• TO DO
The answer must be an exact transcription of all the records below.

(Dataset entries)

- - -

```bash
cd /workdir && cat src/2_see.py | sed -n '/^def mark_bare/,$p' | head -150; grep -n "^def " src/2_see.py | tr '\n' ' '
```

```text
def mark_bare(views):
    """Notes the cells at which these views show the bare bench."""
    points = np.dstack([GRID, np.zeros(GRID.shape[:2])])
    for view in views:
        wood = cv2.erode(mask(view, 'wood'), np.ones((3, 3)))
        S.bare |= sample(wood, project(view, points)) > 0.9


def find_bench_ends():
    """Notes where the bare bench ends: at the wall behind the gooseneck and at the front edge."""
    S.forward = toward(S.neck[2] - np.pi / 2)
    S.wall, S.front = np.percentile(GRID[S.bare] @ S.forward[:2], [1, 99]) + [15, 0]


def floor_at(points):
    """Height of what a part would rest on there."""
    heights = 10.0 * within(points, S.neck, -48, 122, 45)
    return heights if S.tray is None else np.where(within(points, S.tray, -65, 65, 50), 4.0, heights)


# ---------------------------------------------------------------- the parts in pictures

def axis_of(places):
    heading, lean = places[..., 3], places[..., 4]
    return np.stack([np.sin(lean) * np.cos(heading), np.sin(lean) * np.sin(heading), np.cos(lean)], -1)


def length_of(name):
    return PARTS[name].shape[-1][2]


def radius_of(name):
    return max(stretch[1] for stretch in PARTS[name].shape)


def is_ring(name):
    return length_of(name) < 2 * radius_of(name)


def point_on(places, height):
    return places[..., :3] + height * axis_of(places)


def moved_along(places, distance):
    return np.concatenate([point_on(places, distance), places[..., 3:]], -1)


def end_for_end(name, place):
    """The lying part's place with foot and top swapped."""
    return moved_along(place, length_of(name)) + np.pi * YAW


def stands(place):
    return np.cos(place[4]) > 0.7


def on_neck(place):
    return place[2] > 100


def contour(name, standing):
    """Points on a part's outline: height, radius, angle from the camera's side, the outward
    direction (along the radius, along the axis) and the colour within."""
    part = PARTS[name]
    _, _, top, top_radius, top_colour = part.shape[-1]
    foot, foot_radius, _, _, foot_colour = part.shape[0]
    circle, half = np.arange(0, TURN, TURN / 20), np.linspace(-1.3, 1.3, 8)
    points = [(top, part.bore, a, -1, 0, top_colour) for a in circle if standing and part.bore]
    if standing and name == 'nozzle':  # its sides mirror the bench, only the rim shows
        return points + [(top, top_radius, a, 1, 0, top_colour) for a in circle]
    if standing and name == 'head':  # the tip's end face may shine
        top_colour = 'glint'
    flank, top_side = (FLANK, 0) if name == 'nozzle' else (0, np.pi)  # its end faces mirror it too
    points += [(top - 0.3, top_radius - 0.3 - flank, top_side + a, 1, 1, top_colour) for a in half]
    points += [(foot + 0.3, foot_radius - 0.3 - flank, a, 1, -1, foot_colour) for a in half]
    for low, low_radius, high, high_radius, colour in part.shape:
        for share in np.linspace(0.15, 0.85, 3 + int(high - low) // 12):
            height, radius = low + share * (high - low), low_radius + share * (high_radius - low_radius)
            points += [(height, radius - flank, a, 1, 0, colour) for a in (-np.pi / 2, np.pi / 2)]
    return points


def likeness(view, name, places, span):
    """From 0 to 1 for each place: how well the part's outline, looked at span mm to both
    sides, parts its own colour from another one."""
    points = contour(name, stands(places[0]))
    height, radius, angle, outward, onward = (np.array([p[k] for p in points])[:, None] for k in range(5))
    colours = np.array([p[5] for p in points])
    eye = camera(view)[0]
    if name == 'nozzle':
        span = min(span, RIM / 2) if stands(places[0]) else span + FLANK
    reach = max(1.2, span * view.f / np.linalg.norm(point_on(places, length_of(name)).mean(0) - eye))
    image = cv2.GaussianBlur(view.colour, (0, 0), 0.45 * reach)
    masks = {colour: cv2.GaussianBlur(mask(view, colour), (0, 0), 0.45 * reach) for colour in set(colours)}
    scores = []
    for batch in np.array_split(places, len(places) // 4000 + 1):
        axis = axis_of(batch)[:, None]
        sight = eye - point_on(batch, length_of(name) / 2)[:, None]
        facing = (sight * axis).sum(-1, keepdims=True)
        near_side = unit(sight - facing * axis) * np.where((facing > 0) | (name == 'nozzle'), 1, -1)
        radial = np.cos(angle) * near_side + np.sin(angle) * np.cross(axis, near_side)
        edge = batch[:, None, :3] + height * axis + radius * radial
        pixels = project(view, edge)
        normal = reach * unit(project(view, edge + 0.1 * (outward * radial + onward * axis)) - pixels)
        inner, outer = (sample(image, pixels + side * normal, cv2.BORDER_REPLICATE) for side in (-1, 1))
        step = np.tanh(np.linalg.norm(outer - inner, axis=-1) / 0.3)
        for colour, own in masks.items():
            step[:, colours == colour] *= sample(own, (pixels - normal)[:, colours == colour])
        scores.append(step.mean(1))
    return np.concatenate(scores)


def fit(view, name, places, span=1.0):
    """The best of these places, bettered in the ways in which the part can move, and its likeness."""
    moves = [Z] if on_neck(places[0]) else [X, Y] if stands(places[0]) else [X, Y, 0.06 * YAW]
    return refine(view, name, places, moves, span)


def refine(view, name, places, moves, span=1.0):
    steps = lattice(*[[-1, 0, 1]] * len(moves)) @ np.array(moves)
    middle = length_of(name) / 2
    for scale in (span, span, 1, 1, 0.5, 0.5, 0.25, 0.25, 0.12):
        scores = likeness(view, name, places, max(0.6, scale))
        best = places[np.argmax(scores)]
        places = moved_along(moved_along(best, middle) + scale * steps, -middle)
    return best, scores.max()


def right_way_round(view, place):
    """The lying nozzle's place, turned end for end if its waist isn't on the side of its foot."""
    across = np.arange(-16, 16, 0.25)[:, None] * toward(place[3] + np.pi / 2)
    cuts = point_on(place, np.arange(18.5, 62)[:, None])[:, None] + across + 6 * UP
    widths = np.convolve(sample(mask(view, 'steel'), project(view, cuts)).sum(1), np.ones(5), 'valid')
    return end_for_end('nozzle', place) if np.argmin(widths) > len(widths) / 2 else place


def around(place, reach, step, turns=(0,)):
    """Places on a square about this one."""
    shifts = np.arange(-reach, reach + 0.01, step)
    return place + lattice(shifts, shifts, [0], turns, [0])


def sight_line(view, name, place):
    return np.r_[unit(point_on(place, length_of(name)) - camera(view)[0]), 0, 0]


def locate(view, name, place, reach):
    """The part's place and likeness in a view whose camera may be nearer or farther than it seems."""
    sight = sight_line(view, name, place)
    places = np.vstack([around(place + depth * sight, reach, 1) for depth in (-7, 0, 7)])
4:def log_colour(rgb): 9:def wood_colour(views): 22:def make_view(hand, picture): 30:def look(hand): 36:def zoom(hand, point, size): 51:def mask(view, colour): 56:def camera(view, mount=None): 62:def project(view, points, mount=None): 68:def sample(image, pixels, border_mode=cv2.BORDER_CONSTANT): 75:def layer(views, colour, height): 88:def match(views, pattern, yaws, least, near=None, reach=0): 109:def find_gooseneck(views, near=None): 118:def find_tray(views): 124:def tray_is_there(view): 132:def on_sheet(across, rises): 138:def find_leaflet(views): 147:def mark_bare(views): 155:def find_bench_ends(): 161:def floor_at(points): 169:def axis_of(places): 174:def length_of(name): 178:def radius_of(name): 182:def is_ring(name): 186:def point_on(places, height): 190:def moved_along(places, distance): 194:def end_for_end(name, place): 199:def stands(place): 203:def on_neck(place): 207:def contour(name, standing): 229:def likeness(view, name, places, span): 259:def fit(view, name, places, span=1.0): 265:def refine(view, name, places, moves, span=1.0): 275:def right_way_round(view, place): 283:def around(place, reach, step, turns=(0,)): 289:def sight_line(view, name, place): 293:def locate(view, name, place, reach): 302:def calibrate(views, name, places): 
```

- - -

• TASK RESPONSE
```bash
cd /workdir && cat src/2_see.py | sed -n '/^def mark_bare/,$p' | head -150; grep -n "^def " src/2_see.py | tr '\n' ' '
```

```text
def mark_bare(views):
    """Notes the cells at which these views show the bare bench."""
    points = np.dstack([GRID, np.zeros(GRID.shape[:2])])
    for view in views:
        wood = cv2.erode(mask(view, 'wood'), np.ones((3, 3)))
        S.bare |= sample(wood, project(view, points)) > 0.9


def find_bench_ends():
    """Notes where the bare bench ends: at the wall behind the gooseneck and at the front edge."""
    S.forward = toward(S.neck[2] - np.pi / 2)
    S.wall, S.front = np.percentile(GRID[S.bare] @ S.forward[:2], [1, 99]) + [15, 0]


def floor_at(points):
    """Height of what a part would rest on there."""
    heights = 10.0 * within(points, S.neck, -48, 122, 45)
    return heights if S.tray is None else np.where(within(points, S.tray, -65, 65, 50), 4.0, heights)


# ---------------------------------------------------------------- the parts in pictures

def axis_of(places):
    heading, lean = places[..., 3], places[..., 4]
    return np.stack([np.sin(lean) * np.cos(heading), np.sin(lean) * np.sin(heading), np.cos(lean)], -1)


def length_of(name):
    return PARTS[name].shape[-1][2]


def radius_of(name):
    return max(stretch[1] for stretch in PARTS[name].shape)


def is_ring(name):
    return length_of(name) < 2 * radius_of(name)


def point_on(places, height):
    return places[..., :3] + height * axis_of(places)


def moved_along(places, distance):
    return np.concatenate([point_on(places, distance), places[..., 3:]], -1)


def end_for_end(name, place):
    """The lying part's place with foot and top swapped."""
    return moved_along(place, length_of(name)) + np.pi * YAW


def stands(place):
    return np.cos(place[4]) > 0.7


def on_neck(place):
    return place[2] > 100


def contour(name, standing):
    """Points on a part's outline: height, radius, angle from the camera's side, the outward
    direction (along the radius, along the axis) and the colour within."""
    part = PARTS[name]
    _, _, top, top_radius, top_colour = part.shape[-1]
    foot, foot_radius, _, _, foot_colour = part.shape[0]
    circle, half = np.arange(0, TURN, TURN / 20), np.linspace(-1.3, 1.3, 8)
    points = [(top, part.bore, a, -1, 0, top_colour) for a in circle if standing and part.bore]
    if standing and name == 'nozzle':  # its sides mirror the bench, only the rim shows
        return points + [(top, top_radius, a, 1, 0, top_colour) for a in circle]
    if standing and name == 'head':  # the tip's end face may shine
        top_colour = 'glint'
    flank, top_side = (FLANK, 0) if name == 'nozzle' else (0, np.pi)  # its end faces mirror it too
    points += [(top - 0.3, top_radius - 0.3 - flank, top_side + a, 1, 1, top_colour) for a in half]
    points += [(foot + 0.3, foot_radius - 0.3 - flank, a, 1, -1, foot_colour) for a in half]
    for low, low_radius, high, high_radius, colour in part.shape:
        for share in np.linspace(0.15, 0.85, 3 + int(high - low) // 12):
            height, radius = low + share * (high - low), low_radius + share * (high_radius - low_radius)
            points += [(height, radius - flank, a, 1, 0, colour) for a in (-np.pi / 2, np.pi / 2)]
    return points


def likeness(view, name, places, span):
    """From 0 to 1 for each place: how well the part's outline, looked at span mm to both
    sides, parts its own colour from another one."""
    points = contour(name, stands(places[0]))
    height, radius, angle, outward, onward = (np.array([p[k] for p in points])[:, None] for k in range(5))
    colours = np.array([p[5] for p in points])
    eye = camera(view)[0]
    if name == 'nozzle':
        span = min(span, RIM / 2) if stands(places[0]) else span + FLANK
    reach = max(1.2, span * view.f / np.linalg.norm(point_on(places, length_of(name)).mean(0) - eye))
    image = cv2.GaussianBlur(view.colour, (0, 0), 0.45 * reach)
    masks = {colour: cv2.GaussianBlur(mask(view, colour), (0, 0), 0.45 * reach) for colour in set(colours)}
    scores = []
    for batch in np.array_split(places, len(places) // 4000 + 1):
        axis = axis_of(batch)[:, None]
        sight = eye - point_on(batch, length_of(name) / 2)[:, None]
        facing = (sight * axis).sum(-1, keepdims=True)
        near_side = unit(sight - facing * axis) * np.where((facing > 0) | (name == 'nozzle'), 1, -1)
        radial = np.cos(angle) * near_side + np.sin(angle) * np.cross(axis, near_side)
        edge = batch[:, None, :3] + height * axis + radius * radial
        pixels = project(view, edge)
        normal = reach * unit(project(view, edge + 0.1 * (outward * radial + onward * axis)) - pixels)
        inner, outer = (sample(image, pixels + side * normal, cv2.BORDER_REPLICATE) for side in (-1, 1))
        step = np.tanh(np.linalg.norm(outer - inner, axis=-1) / 0.3)
        for colour, own in masks.items():
            step[:, colours == colour] *= sample(own, (pixels - normal)[:, colours == colour])
        scores.append(step.mean(1))
    return np.concatenate(scores)


def fit(view, name, places, span=1.0):
    """The best of these places, bettered in the ways in which the part can move, and its likeness."""
    moves = [Z] if on_neck(places[0]) else [X, Y] if stands(places[0]) else [X, Y, 0.06 * YAW]
    return refine(view, name, places, moves, span)


def refine(view, name, places, moves, span=1.0):
    steps = lattice(*[[-1, 0, 1]] * len(moves)) @ np.array(moves)
    middle = length_of(name) / 2
    for scale in (span, span, 1, 1, 0.5, 0.5, 0.25, 0.25, 0.12):
        scores = likeness(view, name, places, max(0.6, scale))
        best = places[np.argmax(scores)]
        places = moved_along(moved_along(best, middle) + scale * steps, -middle)
    return best, scores.max()


def right_way_round(view, place):
    """The lying nozzle's place, turned end for end if its waist isn't on the side of its foot."""
    across = np.arange(-16, 16, 0.25)[:, None] * toward(place[3] + np.pi / 2)
    cuts = point_on(place, np.arange(18.5, 62)[:, None])[:, None] + across + 6 * UP
    widths = np.convolve(sample(mask(view, 'steel'), project(view, cuts)).sum(1), np.ones(5), 'valid')
    return end_for_end('nozzle', place) if np.argmin(widths) > len(widths) / 2 else place


def around(place, reach, step, turns=(0,)):
    """Places on a square about this one."""
    shifts = np.arange(-reach, reach + 0.01, step)
    return place + lattice(shifts, shifts, [0], turns, [0])


def sight_line(view, name, place):
    return np.r_[unit(point_on(place, length_of(name)) - camera(view)[0]), 0, 0]


def locate(view, name, place, reach):
    """The part's place and likeness in a view whose camera may be nearer or farther than it seems."""
    sight = sight_line(view, name, place)
    places = np.vstack([around(place + depth * sight, reach, 1) for depth in (-7, 0, 7)])
4:def log_colour(rgb): 9:def wood_colour(views): 22:def make_view(hand, picture): 30:def look(hand): 36:def zoom(hand, point, size): 51:def mask(view, colour): 56:def camera(view, mount=None): 62:def project(view, points, mount=None): 68:def sample(image, pixels, border_mode=cv2.BORDER_CONSTANT): 75:def layer(views, colour, height): 88:def match(views, pattern, yaws, least, near=None, reach=0): 109:def find_gooseneck(views, near=None): 118:def find_tray(views): 124:def tray_is_there(view): 132:def on_sheet(across, rises): 138:def find_leaflet(views): 147:def mark_bare(views): 155:def find_bench_ends(): 161:def floor_at(points): 169:def axis_of(places): 174:def length_of(name): 178:def radius_of(name): 182:def is_ring(name): 186:def point_on(places, height): 190:def moved_along(places, distance): 194:def end_for_end(name, place): 199:def stands(place): 203:def on_neck(place): 207:def contour(name, standing): 229:def likeness(view, name, places, span): 259:def fit(view, name, places, span=1.0): 265:def refine(view, name, places, moves, span=1.0): 275:def right_way_round(view, place): 283:def around(place, reach, step, turns=(0,)): 289:def sight_line(view, name, place): 293:def locate(view, name, place, reach): 302:def calibrate(views, name, places): 
```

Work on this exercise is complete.